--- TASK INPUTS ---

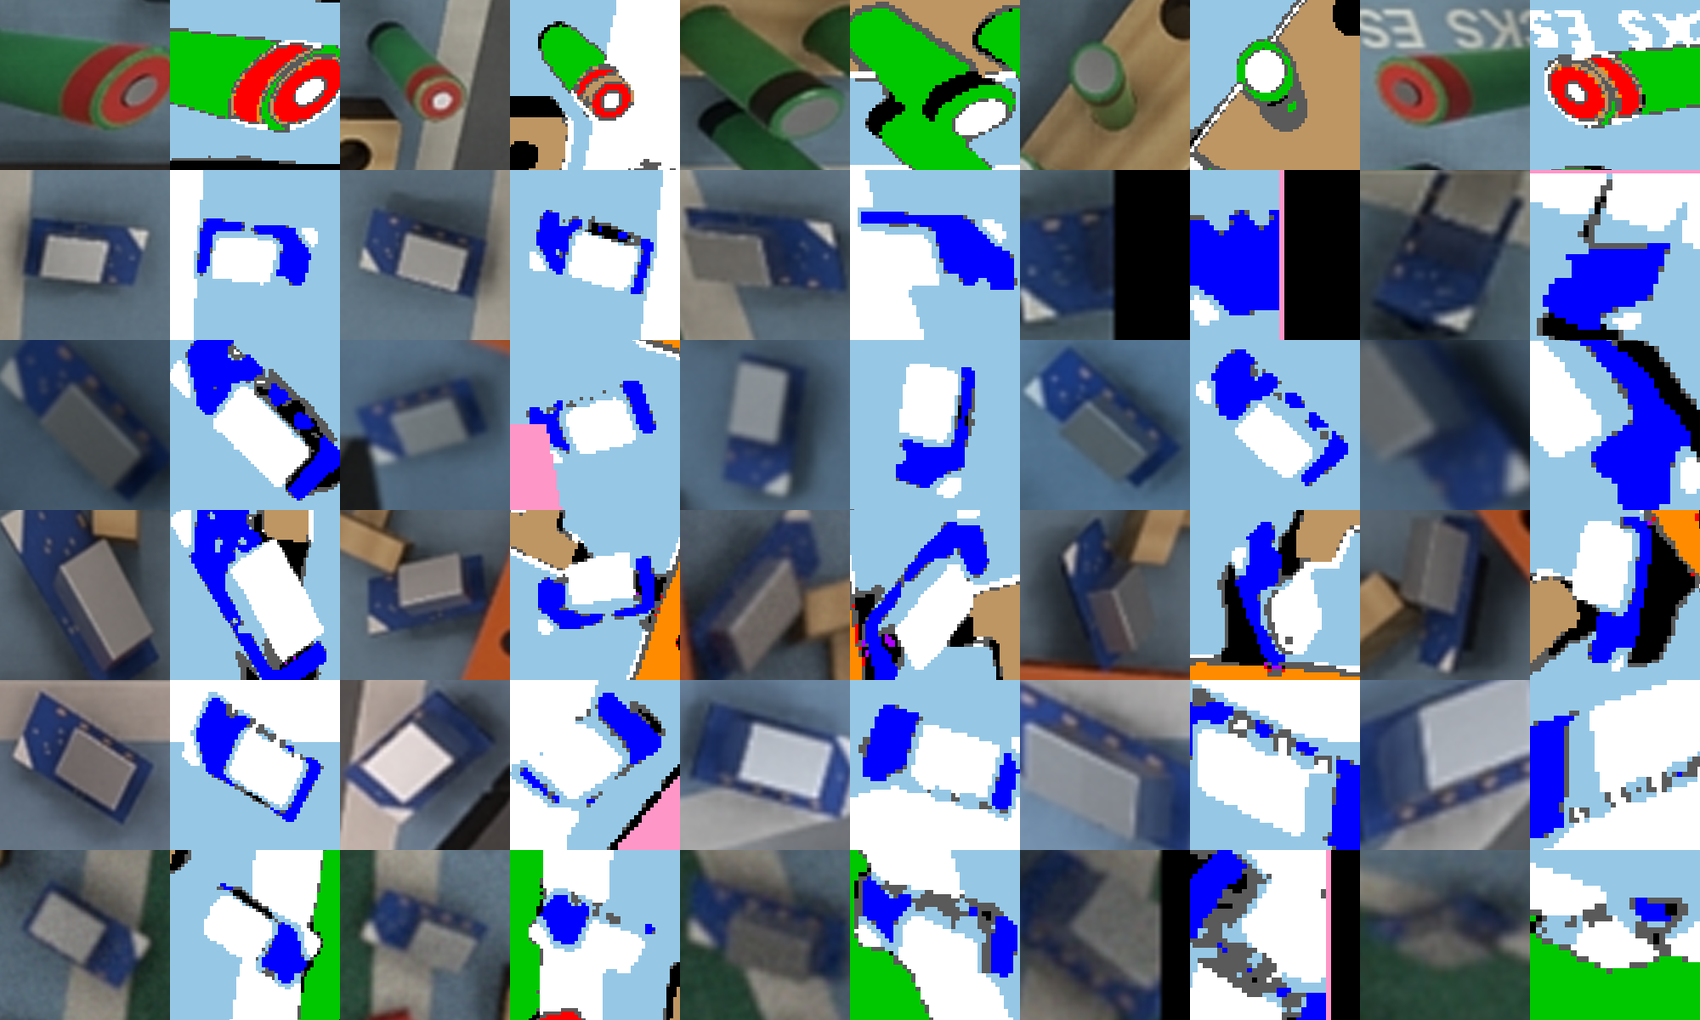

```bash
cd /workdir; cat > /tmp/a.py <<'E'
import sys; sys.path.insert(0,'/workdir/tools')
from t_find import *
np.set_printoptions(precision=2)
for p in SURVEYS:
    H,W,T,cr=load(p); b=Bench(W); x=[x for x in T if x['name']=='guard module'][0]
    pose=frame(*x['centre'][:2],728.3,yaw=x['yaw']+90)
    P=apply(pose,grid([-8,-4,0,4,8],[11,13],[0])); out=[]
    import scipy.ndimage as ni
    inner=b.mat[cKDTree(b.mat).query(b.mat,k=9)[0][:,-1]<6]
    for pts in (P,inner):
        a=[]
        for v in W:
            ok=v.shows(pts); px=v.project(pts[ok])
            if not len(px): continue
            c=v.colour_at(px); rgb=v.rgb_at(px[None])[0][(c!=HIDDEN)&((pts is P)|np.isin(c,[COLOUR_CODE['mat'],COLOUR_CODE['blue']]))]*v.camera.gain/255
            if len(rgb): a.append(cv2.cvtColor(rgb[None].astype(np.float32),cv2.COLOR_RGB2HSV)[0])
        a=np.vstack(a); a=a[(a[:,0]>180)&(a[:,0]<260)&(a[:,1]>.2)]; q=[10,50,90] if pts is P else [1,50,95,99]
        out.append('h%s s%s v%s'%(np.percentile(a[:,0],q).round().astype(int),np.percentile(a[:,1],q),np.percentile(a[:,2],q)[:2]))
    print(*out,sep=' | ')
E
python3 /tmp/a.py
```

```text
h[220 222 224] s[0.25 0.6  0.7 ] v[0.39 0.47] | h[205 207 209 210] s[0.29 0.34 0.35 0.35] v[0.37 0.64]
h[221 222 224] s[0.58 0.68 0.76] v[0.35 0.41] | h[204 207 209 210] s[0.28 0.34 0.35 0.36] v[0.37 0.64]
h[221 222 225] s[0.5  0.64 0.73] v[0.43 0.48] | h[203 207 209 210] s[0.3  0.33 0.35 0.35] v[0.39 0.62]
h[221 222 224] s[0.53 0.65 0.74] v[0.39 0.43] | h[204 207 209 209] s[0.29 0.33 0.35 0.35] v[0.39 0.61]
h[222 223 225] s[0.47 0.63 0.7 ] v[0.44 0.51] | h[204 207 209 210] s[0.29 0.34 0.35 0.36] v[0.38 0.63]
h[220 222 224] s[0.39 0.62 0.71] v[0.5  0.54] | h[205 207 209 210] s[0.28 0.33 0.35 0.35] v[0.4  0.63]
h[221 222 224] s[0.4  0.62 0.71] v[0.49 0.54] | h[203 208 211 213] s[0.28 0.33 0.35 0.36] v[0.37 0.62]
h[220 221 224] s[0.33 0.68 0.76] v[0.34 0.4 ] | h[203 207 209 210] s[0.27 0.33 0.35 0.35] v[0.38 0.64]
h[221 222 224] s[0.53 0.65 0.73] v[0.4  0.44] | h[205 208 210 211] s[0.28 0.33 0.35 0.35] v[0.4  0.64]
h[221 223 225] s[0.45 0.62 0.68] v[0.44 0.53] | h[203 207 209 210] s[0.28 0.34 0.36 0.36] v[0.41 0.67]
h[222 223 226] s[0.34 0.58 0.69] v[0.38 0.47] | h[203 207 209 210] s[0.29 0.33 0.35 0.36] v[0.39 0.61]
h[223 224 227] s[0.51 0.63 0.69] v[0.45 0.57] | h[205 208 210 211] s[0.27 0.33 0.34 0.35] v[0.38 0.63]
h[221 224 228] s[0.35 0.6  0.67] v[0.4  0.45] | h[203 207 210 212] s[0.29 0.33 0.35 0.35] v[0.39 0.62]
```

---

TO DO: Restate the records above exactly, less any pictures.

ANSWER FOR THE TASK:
```bash
cd /workdir; cat > /tmp/a.py <<'E'
import sys; sys.path.insert(0,'/workdir/tools')
from t_find import *
np.set_printoptions(precision=2)
for p in SURVEYS:
    H,W,T,cr=load(p); b=Bench(W); x=[x for x in T if x['name']=='guard module'][0]
    pose=frame(*x['centre'][:2],728.3,yaw=x['yaw']+90)
    P=apply(pose,grid([-8,-4,0,4,8],[11,13],[0])); out=[]
    import scipy.ndimage as ni
    inner=b.mat[cKDTree(b.mat).query(b.mat,k=9)[0][:,-1]<6]
    for pts in (P,inner):
        a=[]
        for v in W:
            ok=v.shows(pts); px=v.project(pts[ok])
            if not len(px): continue
            c=v.colour_at(px); rgb=v.rgb_at(px[None])[0][(c!=HIDDEN)&((pts is P)|np.isin(c,[COLOUR_CODE['mat'],COLOUR_CODE['blue']]))]*v.camera.gain/255
            if len(rgb): a.append(cv2.cvtColor(rgb[None].astype(np.float32),cv2.COLOR_RGB2HSV)[0])
        a=np.vstack(a); a=a[(a[:,0]>180)&(a[:,0]<260)&(a[:,1]>.2)]; q=[10,50,90] if pts is P else [1,50,95,99]
        out.append('h%s s%s v%s'%(np.percentile(a[:,0],q).round().astype(int),np.percentile(a[:,1],q),np.percentile(a[:,2],q)[:2]))
    print(*out,sep=' | ')
E
python3 /tmp/a.py
```

```text
h[220 222 224] s[0.25 0.6  0.7 ] v[0.39 0.47] | h[205 207 209 210] s[0.29 0.34 0.35 0.35] v[0.37 0.64]
h[221 222 224] s[0.58 0.68 0.76] v[0.35 0.41] | h[204 207 209 210] s[0.28 0.34 0.35 0.36] v[0.37 0.64]
h[221 222 225] s[0.5  0.64 0.73] v[0.43 0.48] | h[203 207 209 210] s[0.3  0.33 0.35 0.35] v[0.39 0.62]
h[221 222 224] s[0.53 0.65 0.74] v[0.39 0.43] | h[204 207 209 209] s[0.29 0.33 0.35 0.35] v[0.39 0.61]
h[222 223 225] s[0.47 0.63 0.7 ] v[0.44 0.51] | h[204 207 209 210] s[0.29 0.34 0.35 0.36] v[0.38 0.63]
h[220 222 224] s[0.39 0.62 0.71] v[0.5  0.54] | h[205 207 209 210] s[0.28 0.33 0.35 0.35] v[0.4  0.63]
h[221 222 224] s[0.4  0.62 0.71] v[0.49 0.54] | h[203 208 211 213] s[0.28 0.33 0.35 0.36] v[0.37 0.62]
h[220 221 224] s[0.33 0.68 0.76] v[0.34 0.4 ] | h[203 207 209 210] s[0.27 0.33 0.35 0.35] v[0.38 0.64]
h[221 222 224] s[0.53 0.65 0.73] v[0.4  0.44] | h[205 208 210 211] s[0.28 0.33 0.35 0.35] v[0.4  0.64]
h[221 223 225] s[0.45 0.62 0.68] v[0.44 0.53] | h[203 207 209 210] s[0.28 0.34 0.36 0.36] v[0.41 0.67]
h[222 223 226] s[0.34 0.58 0.69] v[0.38 0.47] | h[203 207 209 210] s[0.29 0.33 0.35 0.36] v[0.39 0.61]
h[223 224 227] s[0.51 0.63 0.69] v[0.45 0.57] | h[205 208 210 211] s[0.27 0.33 0.34 0.35] v[0.38 0.63]
h[221 224 228] s[0.35 0.6  0.67] v[0.4  0.45] | h[203 207 210 212] s[0.29 0.33 0.35 0.35] v[0.39 0.62]
```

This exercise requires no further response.